Trauer wabert, lähmt, sticht ins Herz
Schließlich kommt der Sex. In einer traumschönen Szene schlafen Oscar und Lucas miteinander, in blaues Licht gehüllt. Es ist der letzte Abend, bevor er nach Paris geht. Ihre weiße, aber blaugestrahlte Haut wirkt wie aus Marmor. Wer hat die beiden nur so perfekt gemeißelt? Manchmal wirkt es, als ständen sie still, als wäre Sex einfach eine Pose, in die man sich wirft. Die Kamera saugt die Lust aus den Gesichtern. Sich lebendig fühlen gegen den Tod. La petite mort gegen den großen, bösen Bruder. Lucas verabredet sich zu anonymem Sex im Internet, flirtet auch mit dem viel älteren Lilio.
Den Tod überspielen, wegsingen, im Familienbund oder allein. Nach der Trauerfeier liegen Isabelle, Quentin und Lucas kraftlos herum. Sie hören Stücke, die sie an den Vater erinnern. Sie tanzen, lächeln halb. Trauer ist nicht immer und überall, wie es die schlechten, in die eigene Schwere verliebten Dramen zeigen, sondern kommt in Wellen. Sie wabert, lähmt, sticht ins Herz.

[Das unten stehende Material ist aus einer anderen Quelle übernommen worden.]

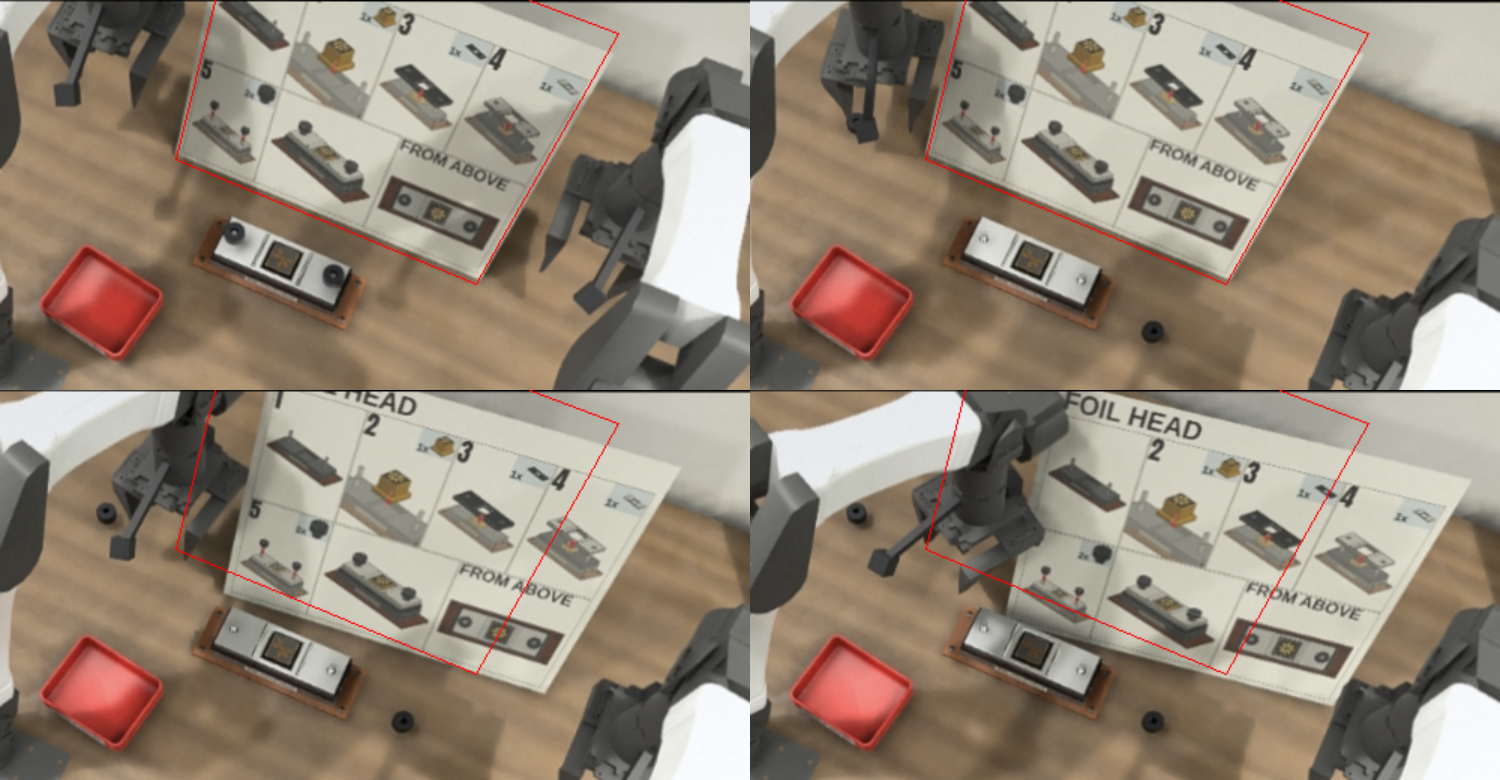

Ein Voiceover von Lucas ordnet den Film. Irgendwann wird deutlich, dass er mit seinem toten Vater spricht. Nicht, als wäre der eine abstrakte Idee, sondern als stände er direkt vor ihm oder könnte zumindest jeden Moment zur Tür hineinkommen. Manchmal beschreibt Lucas Szenen, die man gerade sieht. Eigentlich redundant; Drehbuchratgeber würden abraten, aber es leuchtet doch ein. Lucas steht neben sich, ganz konkret, er erlebt die Ereignisse von außen. Der Tod treibt ihn nicht einfach in die Introspektion, sondern in eine Doppelposition. Den Körper betrachten, aus dem man gerade spricht. Er will sein Leben zähmen wie ein wildes Tier, sagt er einmal. Wobei er oft eher selbst wie ein wildes Tier wirkt. Ist da ein Unterschied zwischen ihm und seinem Leben? Sind wir unser Leben? Offenkundig nicht, denn vom Vater bleibt ja doch etwas. Erinnerungen, Lieder, Ängste, Hoffnungen, Versprechen. Da muss also mehr sein.
Wie man erinnert werden will
„Der Gymnasiast“ ist dem Vater von Christophe Honoré gewidmet. Die Rolle von Lucas‘ Vater spielt er selbst. Der Tod eines Familienmitglieds wird in der Fiktion der eigene Tod. Es stirbt ein Teil von uns. Honoré lächelt in seiner Rolle mild und verständnisvoll, und seine Haare fallen wild über die Stirn. So möchte man gerne in Erinnerung bleiben.